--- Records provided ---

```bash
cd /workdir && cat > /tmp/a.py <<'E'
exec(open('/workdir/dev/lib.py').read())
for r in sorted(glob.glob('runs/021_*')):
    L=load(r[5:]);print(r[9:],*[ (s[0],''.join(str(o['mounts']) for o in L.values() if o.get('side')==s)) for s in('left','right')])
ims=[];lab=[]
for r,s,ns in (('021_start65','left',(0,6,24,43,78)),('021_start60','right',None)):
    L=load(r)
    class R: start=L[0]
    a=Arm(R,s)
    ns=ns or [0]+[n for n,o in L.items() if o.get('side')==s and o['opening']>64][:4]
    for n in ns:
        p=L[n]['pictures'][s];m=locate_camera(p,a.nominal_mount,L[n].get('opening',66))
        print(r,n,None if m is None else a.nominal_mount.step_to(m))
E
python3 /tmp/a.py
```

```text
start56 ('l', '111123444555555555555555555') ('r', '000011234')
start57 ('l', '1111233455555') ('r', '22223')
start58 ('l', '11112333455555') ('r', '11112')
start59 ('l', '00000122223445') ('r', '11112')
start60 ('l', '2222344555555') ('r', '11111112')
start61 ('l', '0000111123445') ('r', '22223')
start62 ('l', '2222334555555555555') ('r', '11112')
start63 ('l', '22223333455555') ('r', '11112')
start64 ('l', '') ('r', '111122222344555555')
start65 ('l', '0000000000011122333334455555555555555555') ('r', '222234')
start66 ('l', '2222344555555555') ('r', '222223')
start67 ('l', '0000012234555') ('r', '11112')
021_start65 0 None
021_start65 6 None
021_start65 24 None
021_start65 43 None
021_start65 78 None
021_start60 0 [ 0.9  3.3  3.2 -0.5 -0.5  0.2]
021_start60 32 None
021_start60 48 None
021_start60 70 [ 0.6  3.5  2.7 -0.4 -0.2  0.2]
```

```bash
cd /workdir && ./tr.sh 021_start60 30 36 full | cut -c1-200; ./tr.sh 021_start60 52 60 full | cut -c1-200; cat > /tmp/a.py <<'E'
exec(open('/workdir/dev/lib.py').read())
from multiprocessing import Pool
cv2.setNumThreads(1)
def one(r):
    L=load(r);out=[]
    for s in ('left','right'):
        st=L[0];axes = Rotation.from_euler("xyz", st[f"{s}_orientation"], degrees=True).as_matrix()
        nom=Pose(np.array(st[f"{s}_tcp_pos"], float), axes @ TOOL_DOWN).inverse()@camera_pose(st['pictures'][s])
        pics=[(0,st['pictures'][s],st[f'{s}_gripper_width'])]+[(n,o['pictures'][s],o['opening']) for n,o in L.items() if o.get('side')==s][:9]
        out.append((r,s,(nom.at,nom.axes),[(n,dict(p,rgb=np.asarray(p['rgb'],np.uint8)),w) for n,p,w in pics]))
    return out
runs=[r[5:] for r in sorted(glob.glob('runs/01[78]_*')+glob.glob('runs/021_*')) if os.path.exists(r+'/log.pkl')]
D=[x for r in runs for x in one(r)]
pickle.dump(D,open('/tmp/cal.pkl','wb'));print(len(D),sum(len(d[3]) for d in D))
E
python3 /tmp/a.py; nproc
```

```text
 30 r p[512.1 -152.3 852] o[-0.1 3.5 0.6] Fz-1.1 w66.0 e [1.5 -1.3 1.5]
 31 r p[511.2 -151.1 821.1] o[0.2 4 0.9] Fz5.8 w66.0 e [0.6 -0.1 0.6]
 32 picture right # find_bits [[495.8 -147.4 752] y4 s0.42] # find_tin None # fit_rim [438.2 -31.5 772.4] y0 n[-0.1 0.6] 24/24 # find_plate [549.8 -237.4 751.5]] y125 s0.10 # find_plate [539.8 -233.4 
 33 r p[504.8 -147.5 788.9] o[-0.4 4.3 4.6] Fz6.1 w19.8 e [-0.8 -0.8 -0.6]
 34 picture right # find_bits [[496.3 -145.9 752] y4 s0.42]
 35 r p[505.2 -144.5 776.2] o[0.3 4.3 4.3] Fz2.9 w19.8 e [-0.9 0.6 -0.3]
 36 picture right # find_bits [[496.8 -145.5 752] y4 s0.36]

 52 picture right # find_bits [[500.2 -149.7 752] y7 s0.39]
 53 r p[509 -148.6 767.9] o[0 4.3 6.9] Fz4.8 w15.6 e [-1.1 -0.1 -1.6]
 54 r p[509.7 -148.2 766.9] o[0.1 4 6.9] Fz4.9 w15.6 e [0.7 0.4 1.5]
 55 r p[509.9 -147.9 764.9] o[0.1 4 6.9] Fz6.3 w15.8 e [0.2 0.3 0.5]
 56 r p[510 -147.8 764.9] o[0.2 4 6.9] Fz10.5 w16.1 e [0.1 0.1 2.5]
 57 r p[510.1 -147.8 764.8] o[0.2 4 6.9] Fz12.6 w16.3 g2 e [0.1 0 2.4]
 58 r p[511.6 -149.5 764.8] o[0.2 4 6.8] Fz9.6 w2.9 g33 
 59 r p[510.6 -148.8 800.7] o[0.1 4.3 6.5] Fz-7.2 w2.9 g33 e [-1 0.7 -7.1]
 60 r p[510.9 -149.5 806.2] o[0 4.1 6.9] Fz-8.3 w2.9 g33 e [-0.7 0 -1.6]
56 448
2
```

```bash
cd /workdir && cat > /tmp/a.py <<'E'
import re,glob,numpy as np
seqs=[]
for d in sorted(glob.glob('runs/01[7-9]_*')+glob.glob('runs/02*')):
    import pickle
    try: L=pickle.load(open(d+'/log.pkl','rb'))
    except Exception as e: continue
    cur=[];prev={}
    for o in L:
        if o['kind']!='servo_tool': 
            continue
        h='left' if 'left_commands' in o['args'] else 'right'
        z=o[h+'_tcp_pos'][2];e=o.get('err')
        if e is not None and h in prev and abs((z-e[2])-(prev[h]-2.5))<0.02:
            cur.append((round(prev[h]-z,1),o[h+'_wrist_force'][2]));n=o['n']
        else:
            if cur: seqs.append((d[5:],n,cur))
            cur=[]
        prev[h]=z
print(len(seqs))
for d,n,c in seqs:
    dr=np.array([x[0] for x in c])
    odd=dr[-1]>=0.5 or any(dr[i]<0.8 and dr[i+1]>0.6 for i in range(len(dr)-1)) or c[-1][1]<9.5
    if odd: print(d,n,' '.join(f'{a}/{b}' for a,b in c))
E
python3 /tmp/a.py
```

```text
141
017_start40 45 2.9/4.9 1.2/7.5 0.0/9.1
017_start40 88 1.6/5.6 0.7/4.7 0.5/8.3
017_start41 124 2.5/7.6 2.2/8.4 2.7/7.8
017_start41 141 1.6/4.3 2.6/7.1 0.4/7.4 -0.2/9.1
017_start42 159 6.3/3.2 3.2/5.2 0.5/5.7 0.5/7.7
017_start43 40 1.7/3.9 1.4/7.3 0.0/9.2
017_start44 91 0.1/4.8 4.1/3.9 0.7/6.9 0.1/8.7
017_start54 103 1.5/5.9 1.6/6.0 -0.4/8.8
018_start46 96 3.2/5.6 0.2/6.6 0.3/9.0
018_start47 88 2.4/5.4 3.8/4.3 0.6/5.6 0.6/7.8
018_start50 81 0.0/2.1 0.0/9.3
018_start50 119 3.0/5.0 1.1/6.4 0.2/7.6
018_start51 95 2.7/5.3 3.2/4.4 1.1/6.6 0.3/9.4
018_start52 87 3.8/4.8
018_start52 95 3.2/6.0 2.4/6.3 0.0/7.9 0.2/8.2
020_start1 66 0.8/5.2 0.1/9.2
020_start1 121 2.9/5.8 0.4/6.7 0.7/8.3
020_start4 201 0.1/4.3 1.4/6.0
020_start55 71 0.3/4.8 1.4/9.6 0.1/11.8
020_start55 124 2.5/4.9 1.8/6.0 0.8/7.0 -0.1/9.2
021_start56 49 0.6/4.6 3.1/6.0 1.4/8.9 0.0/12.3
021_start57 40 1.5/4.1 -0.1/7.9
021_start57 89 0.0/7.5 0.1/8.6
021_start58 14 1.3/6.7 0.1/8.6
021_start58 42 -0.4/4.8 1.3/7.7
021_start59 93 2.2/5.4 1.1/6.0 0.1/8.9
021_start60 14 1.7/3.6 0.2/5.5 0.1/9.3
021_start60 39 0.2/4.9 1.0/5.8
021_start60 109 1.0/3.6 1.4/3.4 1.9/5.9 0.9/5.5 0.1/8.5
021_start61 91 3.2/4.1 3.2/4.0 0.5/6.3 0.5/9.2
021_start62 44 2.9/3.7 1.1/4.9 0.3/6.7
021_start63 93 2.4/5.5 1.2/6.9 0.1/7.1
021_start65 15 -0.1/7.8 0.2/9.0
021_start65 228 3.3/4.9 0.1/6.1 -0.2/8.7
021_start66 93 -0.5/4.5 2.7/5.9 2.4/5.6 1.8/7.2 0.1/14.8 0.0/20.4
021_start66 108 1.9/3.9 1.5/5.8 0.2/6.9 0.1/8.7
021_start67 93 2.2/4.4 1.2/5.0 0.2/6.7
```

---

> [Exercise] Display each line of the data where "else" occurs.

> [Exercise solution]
        print(r,n,None if m is None else a.nominal_mount.step_to(m))
        h='left' if 'left_commands' in o['args'] else 'right'
        else:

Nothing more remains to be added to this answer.